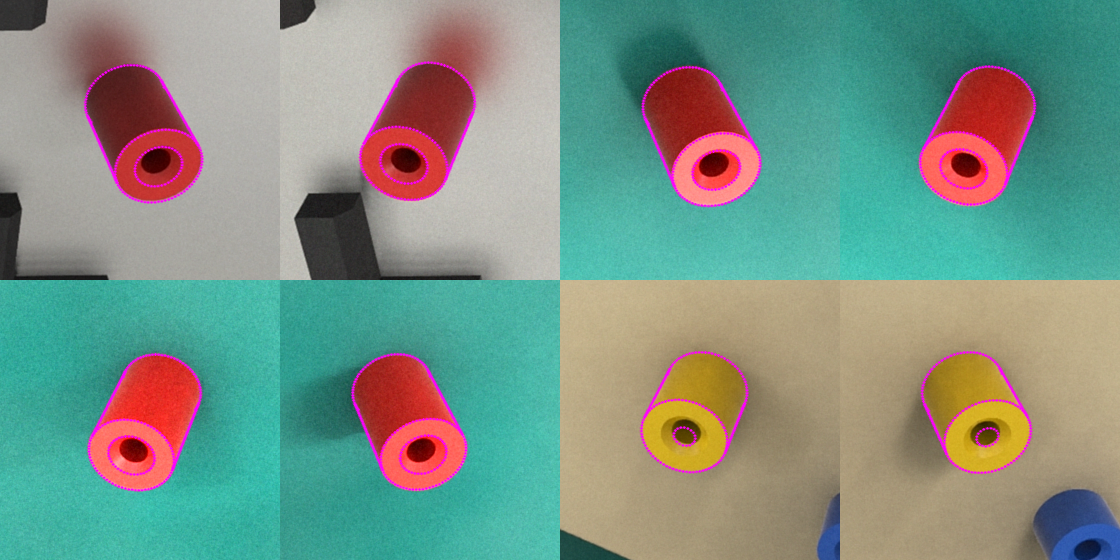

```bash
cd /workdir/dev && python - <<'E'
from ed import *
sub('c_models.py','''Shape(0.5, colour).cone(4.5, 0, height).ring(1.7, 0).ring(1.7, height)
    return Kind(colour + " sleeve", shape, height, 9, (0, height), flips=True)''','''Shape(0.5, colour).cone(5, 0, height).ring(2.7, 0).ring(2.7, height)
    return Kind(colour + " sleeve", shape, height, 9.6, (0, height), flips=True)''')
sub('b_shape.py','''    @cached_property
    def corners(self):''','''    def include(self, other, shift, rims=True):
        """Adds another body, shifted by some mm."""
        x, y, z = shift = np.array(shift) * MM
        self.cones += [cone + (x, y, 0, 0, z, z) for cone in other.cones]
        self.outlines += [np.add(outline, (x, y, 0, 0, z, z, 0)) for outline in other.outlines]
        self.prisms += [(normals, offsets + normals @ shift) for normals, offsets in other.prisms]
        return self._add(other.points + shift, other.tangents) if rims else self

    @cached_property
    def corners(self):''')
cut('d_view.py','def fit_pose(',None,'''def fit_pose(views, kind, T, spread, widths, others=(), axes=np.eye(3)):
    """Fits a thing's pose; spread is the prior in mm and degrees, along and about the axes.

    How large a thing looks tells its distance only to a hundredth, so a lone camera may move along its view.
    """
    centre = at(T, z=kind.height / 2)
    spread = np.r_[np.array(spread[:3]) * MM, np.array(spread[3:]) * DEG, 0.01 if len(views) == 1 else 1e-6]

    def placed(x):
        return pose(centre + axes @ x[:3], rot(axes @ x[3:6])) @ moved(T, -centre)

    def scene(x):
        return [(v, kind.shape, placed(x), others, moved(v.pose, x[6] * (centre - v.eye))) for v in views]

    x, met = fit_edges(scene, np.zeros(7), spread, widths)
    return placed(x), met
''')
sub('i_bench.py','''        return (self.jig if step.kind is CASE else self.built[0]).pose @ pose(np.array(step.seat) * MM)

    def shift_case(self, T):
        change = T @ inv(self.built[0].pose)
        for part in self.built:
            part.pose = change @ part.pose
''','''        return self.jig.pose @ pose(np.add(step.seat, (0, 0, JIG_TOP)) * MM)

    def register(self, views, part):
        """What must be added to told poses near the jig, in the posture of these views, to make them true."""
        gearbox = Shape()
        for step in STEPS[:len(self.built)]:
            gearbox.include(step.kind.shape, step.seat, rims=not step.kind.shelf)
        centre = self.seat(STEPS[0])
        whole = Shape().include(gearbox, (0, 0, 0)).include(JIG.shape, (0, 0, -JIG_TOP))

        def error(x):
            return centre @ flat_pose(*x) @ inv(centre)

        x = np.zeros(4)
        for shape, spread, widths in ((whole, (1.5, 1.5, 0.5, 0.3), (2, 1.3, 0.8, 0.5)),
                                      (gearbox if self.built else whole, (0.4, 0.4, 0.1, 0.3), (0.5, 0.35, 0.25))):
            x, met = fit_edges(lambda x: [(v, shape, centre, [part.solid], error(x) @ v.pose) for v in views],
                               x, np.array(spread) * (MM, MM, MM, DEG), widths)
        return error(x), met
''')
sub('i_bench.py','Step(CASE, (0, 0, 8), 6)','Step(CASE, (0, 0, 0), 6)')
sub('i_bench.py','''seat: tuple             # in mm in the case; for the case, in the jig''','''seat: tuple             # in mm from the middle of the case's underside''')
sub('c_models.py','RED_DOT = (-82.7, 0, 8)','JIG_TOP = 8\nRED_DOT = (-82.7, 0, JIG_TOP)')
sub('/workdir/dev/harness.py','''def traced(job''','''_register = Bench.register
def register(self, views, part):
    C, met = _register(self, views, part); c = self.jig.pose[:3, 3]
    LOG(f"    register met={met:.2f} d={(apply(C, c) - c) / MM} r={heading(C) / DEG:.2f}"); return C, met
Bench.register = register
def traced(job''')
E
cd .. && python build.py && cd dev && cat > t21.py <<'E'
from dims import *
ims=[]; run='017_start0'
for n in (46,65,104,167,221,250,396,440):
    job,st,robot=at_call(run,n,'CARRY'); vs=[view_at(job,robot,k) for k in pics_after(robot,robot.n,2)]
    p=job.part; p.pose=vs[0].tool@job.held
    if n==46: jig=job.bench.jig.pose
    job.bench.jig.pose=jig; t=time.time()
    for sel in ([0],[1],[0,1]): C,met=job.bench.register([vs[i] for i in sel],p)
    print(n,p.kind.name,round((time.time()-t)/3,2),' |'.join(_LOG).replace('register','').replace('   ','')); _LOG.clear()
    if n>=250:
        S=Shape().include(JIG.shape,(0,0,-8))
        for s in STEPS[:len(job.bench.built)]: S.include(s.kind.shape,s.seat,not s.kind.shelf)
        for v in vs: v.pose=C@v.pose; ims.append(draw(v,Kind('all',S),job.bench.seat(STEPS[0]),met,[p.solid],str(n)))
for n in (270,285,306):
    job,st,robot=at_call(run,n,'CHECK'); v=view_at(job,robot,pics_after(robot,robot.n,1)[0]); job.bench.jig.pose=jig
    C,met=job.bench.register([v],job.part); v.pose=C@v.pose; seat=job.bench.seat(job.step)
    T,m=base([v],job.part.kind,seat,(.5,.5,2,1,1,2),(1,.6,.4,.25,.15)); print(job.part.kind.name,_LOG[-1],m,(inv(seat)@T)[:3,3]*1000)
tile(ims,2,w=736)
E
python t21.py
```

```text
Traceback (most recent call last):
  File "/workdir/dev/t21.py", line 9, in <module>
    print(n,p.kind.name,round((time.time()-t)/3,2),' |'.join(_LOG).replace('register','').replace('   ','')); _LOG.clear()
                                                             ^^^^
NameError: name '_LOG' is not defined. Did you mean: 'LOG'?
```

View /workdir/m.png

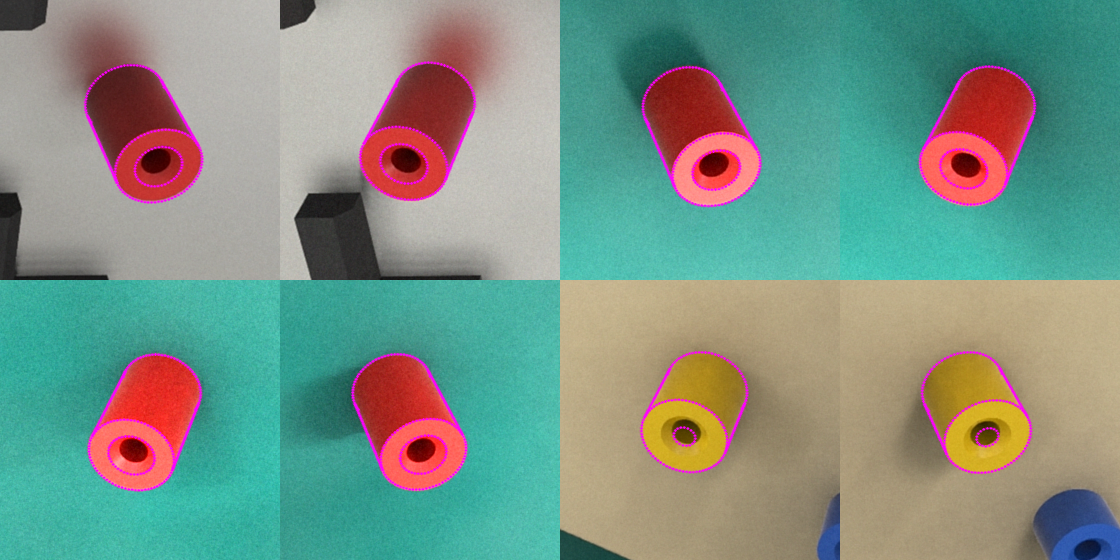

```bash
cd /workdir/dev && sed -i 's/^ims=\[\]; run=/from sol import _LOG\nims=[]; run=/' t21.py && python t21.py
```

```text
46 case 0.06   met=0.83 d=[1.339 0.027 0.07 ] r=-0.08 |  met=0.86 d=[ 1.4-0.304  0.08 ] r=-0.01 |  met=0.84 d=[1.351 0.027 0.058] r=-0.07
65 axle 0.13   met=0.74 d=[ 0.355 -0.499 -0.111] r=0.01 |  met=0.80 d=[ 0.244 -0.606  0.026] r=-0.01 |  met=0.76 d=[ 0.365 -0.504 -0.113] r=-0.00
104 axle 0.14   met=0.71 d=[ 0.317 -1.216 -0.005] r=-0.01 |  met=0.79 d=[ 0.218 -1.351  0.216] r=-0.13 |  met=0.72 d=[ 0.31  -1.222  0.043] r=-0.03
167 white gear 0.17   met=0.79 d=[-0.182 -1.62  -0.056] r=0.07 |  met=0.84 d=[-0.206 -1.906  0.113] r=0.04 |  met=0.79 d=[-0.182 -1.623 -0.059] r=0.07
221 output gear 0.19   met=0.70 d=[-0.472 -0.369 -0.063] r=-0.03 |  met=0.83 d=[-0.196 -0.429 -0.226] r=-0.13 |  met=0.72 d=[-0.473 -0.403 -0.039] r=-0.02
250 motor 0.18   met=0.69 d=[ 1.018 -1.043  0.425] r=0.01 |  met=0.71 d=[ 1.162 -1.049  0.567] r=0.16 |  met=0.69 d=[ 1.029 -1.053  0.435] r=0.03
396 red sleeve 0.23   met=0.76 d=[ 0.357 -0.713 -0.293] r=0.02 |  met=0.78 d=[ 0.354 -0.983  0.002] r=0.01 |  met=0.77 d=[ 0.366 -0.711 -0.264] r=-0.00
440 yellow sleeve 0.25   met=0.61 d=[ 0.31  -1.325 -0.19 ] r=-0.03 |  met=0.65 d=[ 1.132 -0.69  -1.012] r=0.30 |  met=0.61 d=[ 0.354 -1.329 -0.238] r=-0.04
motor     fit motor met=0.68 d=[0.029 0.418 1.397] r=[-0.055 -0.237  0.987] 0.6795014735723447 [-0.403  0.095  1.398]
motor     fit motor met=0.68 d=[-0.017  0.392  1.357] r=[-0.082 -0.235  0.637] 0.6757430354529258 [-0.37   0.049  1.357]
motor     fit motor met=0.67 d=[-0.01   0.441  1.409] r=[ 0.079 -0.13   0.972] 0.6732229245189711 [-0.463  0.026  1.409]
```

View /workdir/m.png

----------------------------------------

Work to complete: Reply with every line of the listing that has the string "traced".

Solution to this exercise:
sub('/workdir/dev/harness.py','''def traced(job''','''_register = Bench.register
def traced(job''')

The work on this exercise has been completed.